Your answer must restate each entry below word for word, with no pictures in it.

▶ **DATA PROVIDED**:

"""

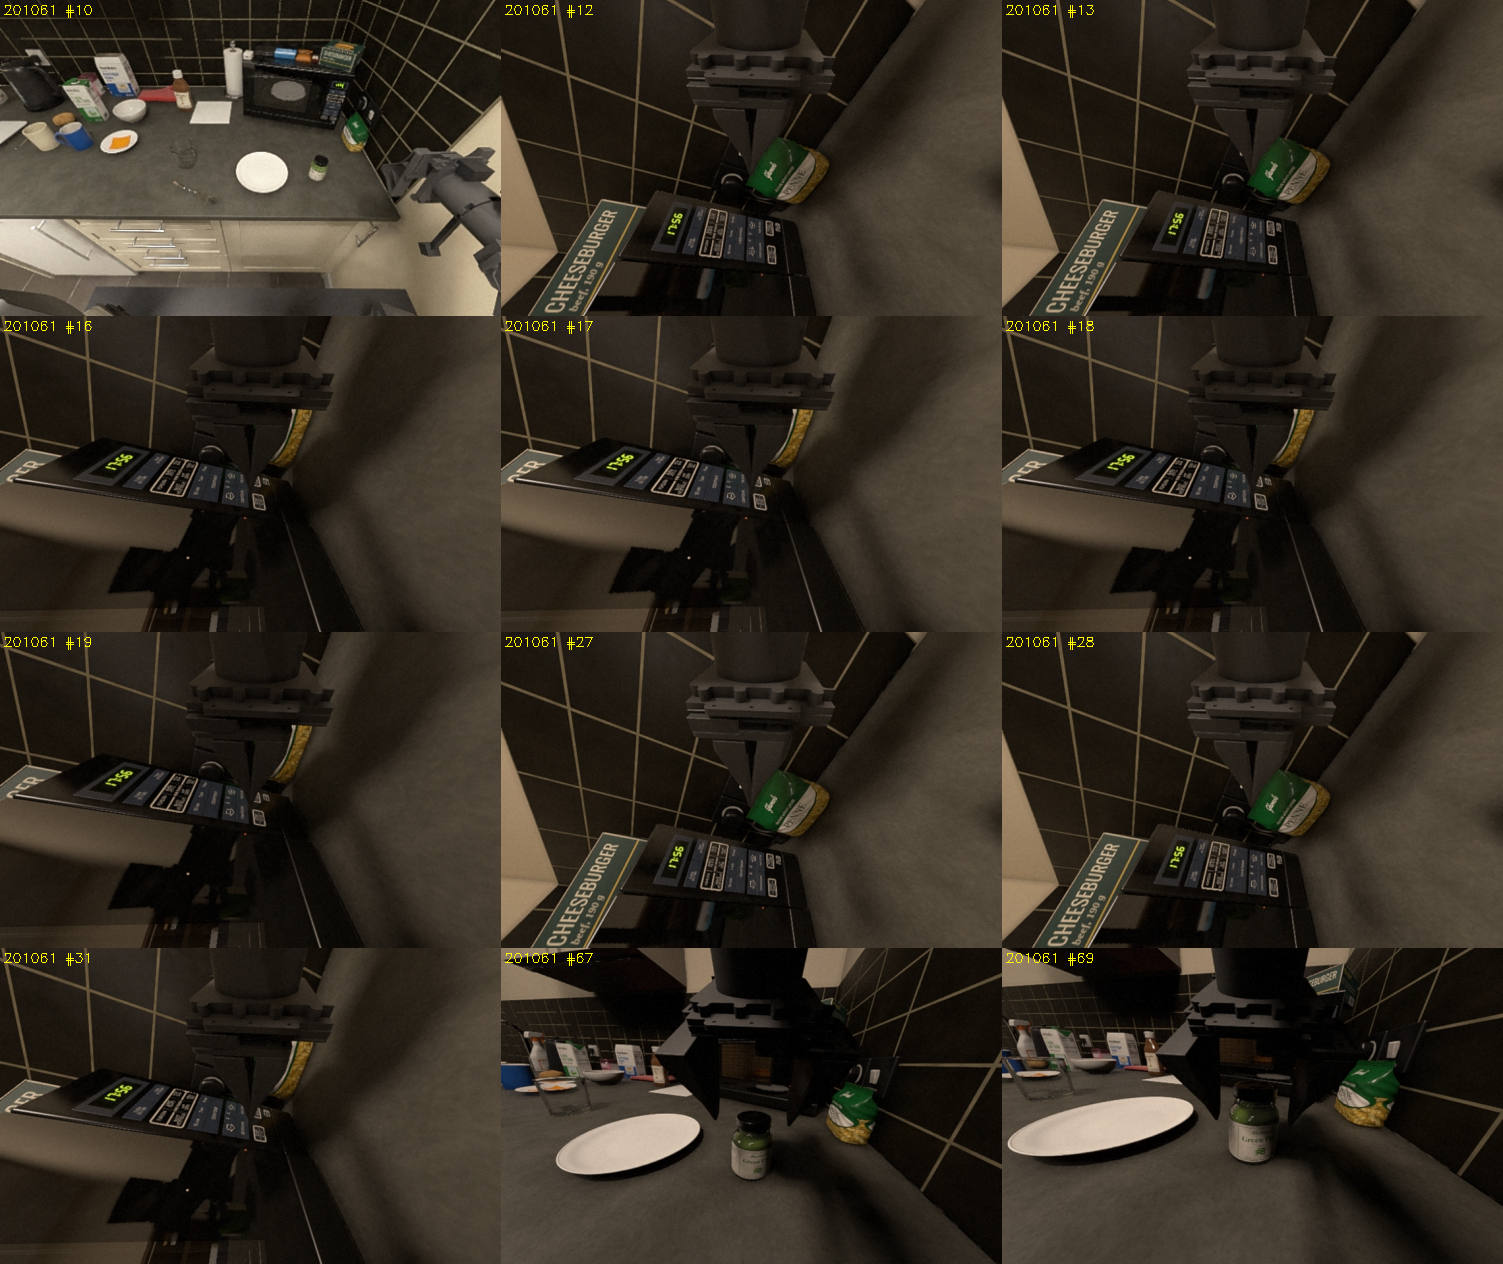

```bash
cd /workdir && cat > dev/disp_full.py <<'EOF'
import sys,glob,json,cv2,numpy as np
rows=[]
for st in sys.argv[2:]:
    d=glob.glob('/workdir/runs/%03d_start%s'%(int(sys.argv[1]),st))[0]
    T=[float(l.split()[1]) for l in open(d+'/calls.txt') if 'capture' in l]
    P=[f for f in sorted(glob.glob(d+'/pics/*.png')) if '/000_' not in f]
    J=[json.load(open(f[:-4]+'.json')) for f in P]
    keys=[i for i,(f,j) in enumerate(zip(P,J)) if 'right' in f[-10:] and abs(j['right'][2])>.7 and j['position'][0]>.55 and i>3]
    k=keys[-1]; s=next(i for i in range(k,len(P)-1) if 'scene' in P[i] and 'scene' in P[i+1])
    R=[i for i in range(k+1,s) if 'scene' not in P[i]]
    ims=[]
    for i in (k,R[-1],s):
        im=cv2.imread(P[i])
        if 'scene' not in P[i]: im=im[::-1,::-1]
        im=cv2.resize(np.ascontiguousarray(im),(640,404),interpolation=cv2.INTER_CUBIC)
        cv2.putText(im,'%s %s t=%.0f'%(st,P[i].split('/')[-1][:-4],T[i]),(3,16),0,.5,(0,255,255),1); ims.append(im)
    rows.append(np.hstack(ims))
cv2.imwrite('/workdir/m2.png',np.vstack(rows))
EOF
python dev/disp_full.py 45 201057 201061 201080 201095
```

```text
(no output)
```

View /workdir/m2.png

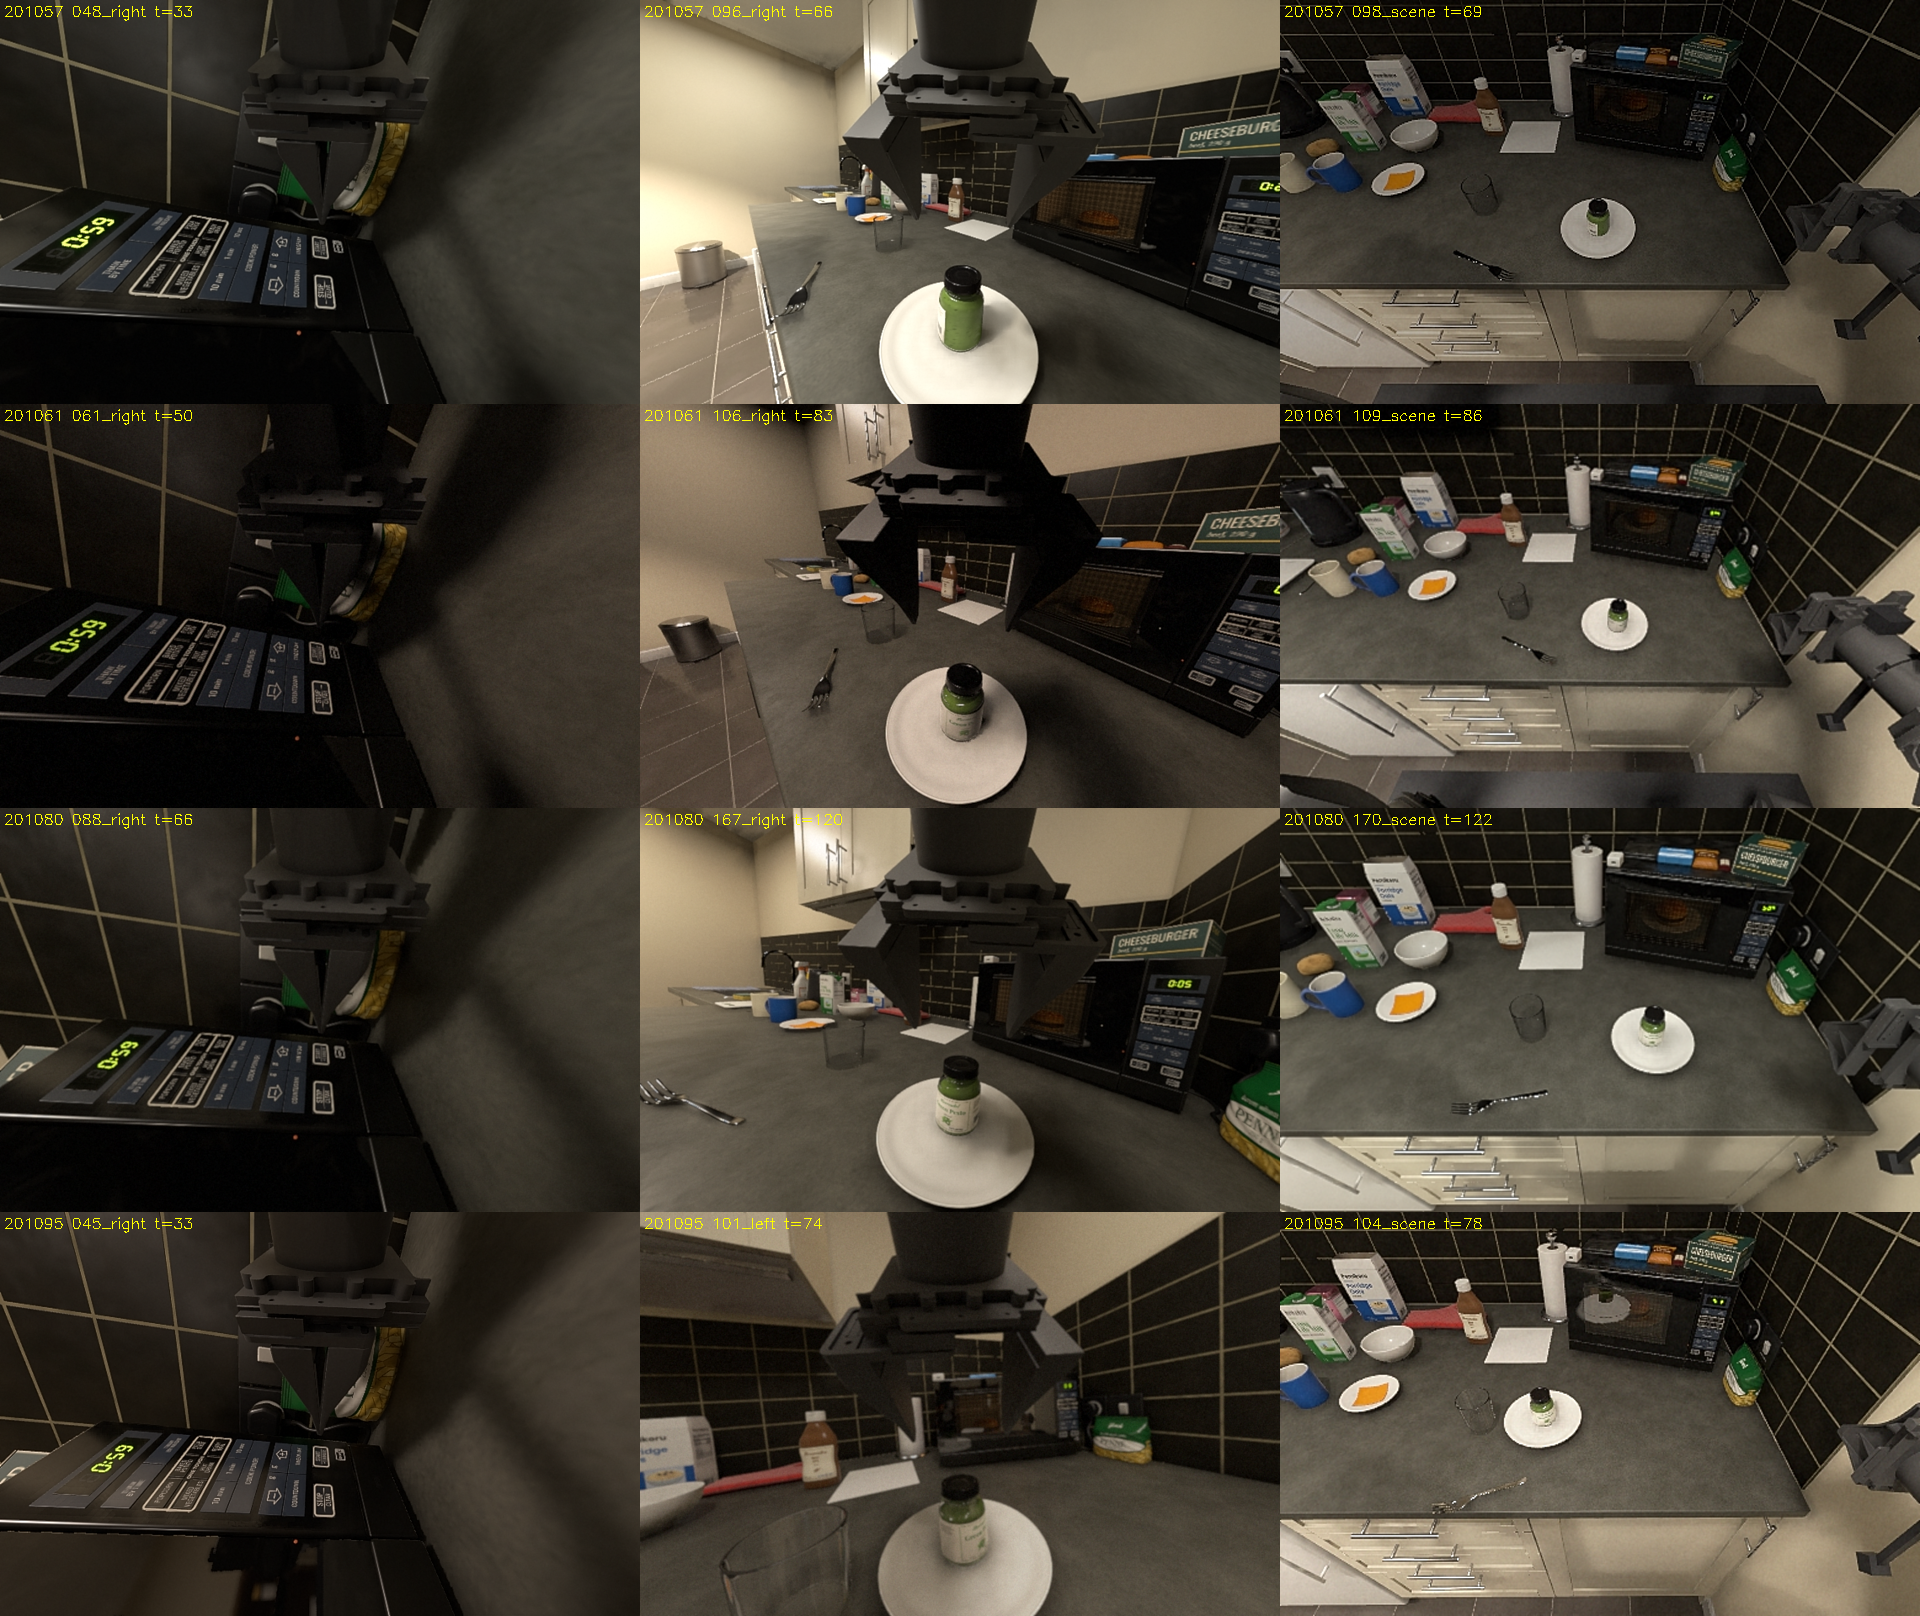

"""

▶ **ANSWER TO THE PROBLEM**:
```bash
cd /workdir && cat > dev/disp_full.py <<'EOF'
import sys,glob,json,cv2,numpy as np
rows=[]
for st in sys.argv[2:]:
    d=glob.glob('/workdir/runs/%03d_start%s'%(int(sys.argv[1]),st))[0]
    T=[float(l.split()[1]) for l in open(d+'/calls.txt') if 'capture' in l]
    P=[f for f in sorted(glob.glob(d+'/pics/*.png')) if '/000_' not in f]
    J=[json.load(open(f[:-4]+'.json')) for f in P]
    keys=[i for i,(f,j) in enumerate(zip(P,J)) if 'right' in f[-10:] and abs(j['right'][2])>.7 and j['position'][0]>.55 and i>3]
    k=keys[-1]; s=next(i for i in range(k,len(P)-1) if 'scene' in P[i] and 'scene' in P[i+1])
    R=[i for i in range(k+1,s) if 'scene' not in P[i]]
    ims=[]
    for i in (k,R[-1],s):
        im=cv2.imread(P[i])
        if 'scene' not in P[i]: im=im[::-1,::-1]
        im=cv2.resize(np.ascontiguousarray(im),(640,404),interpolation=cv2.INTER_CUBIC)
        cv2.putText(im,'%s %s t=%.0f'%(st,P[i].split('/')[-1][:-4],T[i]),(3,16),0,.5,(0,255,255),1); ims.append(im)
    rows.append(np.hstack(ims))
cv2.imwrite('/workdir/m2.png',np.vstack(rows))
EOF
python dev/disp_full.py 45 201057 201061 201080 201095
```

```text
(no output)
```

View /workdir/m2.png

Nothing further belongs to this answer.